To not think it's not worth pursuing child maintenance

39 replies

helpmetoseeagain · 02/04/2019 21:13

I had such a bad day yesterday ! I don't think the stress of DD's dad is worth it anymore and I'm thinking to just stop pursuing child maintenance so myself and DD can get on with our lives.

DD's dad is one of those dads that we won't hear for 4-6 months at a time and then shows up out of the blue. He Is consistent for 2 months, then something happens and he goes like a genie. I warned him that if he does he's disappearing act again, that he should keep walking and doesn't turn back as he has done this for the past 7 years.

Anyway, we have had no contact from him in 3 months and DD is getting on. Yesterday was such a good day, I was glad my exam was over and thought I did really well. But I felt and it was so ironic, that when your day is too good something bad has got to happen to put me in place and I was right. Whilst I was out, I received a random call from my sister (we live together) that DD's dad has showed up and he would like to talk to me, alongside he's friend that I know.

I was honestly like "what the fuck". Anyway I reach home and I meet DD playing with her dad and kept saying "your back, your back". I then asked DD to play in her room.

Moving on, the reason why DD's dad came was because he wants me to stop pursuing child maintenance. He said he is in debt, he is about to lose hes home, he is only working 15 hours and cannot afford to provide for DD. I told him "that I gave you (him) chance after change to give me some money, I didn't hear from you when I texted you to ask what was going on, I warned you that I will pursue child maintenance and ask them to do a collect and service (where they do a direction of order) if I didn't receive any money).

He's friend then pipes up and tells me " I know you wants DDs dad to be a responsible father but have some compassion, he is in debt, a week ago he asked me to pay for he's electric. Your studying right ? Why can't you sacrifice your studies and get a job and provide for your DS yourself ?". He then adds " if DDs dad doesn't pay, then I will pay you the money". I told him to not be stupid , my child ain't he's responsibility.

I then asked DDs dad how much can he afford to pay, he said "Honestly... I have no money, I can give you 10 a month or maybe £20... but there will be a few months that I won't be able to pay". I told him that he can't be for real. He then starts shaking in anger (I know) and pipes up "why can't you leave me alone ?! Just drop the child maintenance and I won't have anything to do with DDs life". I replied to him "That I'm sorry but I want the best life for DD and unfortunately, I need your money. You can decide on whatever relationship you want with DD but you still have to provide for her".

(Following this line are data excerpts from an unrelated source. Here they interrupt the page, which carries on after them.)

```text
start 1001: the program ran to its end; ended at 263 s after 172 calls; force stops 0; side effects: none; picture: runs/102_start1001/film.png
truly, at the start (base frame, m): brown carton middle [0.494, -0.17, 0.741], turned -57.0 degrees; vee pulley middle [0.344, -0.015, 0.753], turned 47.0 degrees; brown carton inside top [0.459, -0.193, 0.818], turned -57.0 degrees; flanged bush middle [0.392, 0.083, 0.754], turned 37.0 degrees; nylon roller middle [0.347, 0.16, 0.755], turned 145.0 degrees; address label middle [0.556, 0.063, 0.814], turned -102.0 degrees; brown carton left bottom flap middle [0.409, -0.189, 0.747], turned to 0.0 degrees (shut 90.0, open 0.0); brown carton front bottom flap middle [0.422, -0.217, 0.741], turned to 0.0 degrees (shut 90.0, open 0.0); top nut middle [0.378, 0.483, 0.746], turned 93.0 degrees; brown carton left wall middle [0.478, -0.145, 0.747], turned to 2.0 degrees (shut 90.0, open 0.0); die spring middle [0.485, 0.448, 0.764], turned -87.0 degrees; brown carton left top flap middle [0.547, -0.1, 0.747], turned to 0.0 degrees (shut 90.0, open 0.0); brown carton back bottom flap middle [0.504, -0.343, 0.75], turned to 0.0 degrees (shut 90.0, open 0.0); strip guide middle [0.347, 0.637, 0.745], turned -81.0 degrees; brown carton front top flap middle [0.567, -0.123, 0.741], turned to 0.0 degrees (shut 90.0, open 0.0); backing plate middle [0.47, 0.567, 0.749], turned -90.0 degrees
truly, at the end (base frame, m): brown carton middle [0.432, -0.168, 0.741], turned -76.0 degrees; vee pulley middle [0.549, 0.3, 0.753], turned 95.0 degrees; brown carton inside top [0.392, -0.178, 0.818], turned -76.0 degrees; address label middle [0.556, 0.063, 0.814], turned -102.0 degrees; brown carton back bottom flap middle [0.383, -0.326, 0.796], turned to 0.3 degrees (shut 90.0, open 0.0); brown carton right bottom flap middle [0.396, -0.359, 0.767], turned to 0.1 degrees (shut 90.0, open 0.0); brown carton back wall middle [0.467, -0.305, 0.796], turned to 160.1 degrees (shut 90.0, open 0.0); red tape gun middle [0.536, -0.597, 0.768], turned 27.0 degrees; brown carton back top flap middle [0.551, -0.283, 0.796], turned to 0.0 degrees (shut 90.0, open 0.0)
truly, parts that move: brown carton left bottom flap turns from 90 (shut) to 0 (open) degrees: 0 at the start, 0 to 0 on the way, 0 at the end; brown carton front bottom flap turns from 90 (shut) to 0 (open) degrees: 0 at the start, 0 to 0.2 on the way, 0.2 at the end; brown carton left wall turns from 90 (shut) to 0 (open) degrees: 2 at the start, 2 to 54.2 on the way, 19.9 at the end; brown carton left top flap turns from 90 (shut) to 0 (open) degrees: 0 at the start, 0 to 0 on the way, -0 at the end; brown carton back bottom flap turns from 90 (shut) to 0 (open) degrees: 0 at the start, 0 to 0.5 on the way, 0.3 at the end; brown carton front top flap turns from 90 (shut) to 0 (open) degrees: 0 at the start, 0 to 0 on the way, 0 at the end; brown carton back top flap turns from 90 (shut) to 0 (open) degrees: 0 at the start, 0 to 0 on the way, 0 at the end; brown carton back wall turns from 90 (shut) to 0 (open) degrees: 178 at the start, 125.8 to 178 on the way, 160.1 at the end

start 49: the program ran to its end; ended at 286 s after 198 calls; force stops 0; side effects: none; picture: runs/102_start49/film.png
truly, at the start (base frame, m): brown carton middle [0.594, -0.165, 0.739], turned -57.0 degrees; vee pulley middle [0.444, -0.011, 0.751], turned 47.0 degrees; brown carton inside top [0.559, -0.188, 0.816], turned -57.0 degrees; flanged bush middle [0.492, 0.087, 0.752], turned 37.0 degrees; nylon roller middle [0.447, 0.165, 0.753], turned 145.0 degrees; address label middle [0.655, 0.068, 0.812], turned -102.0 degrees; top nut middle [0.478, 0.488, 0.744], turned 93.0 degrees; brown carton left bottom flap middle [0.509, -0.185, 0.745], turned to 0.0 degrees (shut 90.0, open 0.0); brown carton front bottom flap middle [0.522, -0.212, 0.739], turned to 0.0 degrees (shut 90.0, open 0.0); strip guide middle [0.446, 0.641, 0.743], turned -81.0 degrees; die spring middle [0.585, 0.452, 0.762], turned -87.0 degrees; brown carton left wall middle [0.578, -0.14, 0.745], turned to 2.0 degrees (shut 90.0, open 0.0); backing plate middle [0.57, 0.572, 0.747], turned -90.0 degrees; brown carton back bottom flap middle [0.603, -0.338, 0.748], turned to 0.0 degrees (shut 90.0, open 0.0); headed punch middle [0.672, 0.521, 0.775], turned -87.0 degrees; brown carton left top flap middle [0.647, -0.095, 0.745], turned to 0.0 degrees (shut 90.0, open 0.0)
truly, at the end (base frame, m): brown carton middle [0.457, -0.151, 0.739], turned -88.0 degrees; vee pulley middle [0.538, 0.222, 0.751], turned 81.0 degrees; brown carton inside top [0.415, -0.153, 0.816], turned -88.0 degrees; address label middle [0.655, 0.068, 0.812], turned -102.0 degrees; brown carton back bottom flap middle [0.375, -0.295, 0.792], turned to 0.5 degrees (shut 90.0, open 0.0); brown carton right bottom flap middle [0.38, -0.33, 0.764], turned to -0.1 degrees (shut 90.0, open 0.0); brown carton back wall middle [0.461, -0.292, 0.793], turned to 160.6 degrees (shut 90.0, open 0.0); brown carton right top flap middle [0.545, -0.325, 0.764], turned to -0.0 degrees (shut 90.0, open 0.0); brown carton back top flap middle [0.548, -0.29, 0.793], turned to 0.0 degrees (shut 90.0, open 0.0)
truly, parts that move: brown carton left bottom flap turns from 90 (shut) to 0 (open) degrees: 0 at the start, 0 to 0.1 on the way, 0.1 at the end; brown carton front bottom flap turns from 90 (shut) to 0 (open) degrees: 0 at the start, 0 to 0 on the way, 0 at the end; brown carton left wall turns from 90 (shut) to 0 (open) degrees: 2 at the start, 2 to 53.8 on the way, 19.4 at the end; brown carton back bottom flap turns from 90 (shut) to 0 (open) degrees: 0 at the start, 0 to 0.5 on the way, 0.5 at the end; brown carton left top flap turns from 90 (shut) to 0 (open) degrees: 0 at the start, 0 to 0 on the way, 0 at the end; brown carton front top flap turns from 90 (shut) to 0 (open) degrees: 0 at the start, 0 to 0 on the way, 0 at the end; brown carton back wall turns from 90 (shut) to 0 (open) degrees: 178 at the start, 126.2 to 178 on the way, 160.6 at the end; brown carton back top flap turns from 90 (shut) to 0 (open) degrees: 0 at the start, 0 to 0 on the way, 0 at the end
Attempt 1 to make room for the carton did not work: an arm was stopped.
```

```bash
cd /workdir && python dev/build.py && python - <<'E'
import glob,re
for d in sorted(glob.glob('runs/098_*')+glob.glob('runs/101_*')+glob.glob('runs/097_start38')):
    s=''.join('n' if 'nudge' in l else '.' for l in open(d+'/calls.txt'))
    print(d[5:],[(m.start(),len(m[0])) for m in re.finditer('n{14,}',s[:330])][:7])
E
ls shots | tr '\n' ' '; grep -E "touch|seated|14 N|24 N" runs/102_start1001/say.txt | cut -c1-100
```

He then gets up and starts shouting "I will give sign over my rights, I will let you have full custody of DD but drop this child maintenance, if you don't drop it, I will come for you".

I then told him to "get out" and he then went.

I cannot be arsed with this boy child, I'm thinking of leaving Child maintenance so myself and DD can have a peaceful nice. My friend told me that I shouldn't but if I don't do it, I have a death wish hanging over me.

OP posts:
Shitonthebloodything · 02/04/2019 21:29

Let him sign away his rights. I would. Not because of the threats but because you can both move on (you and DD) and it'll make you're life a whole lot easier.

If I had this chance years ago I'd have jumped at it.

Oh, and he's a massive cunt.

Thatnovembernight · 02/04/2019 21:30

I have no advice at all I’m afraid but what a nasty bastard he is. You have my total sympathy. And btw I totally get someone being in a serious financial hole and maybe asking for help or to take a temporary break or something but that’s not what he is doing here. He is trying to ‘sell’ his Contact with his child in return for not supporting her any more. If you have a child you must expect to contribute to their upbringing. He is appalling. He isn’t doing any childcare so he needs to pull his finger out and work full time hours and get himself out of this mess. He doesn’t sound like the type that will though, sadly.

DantesInferno · 02/04/2019 21:32

what a total and absolute cunt! why does he only work 15 hours?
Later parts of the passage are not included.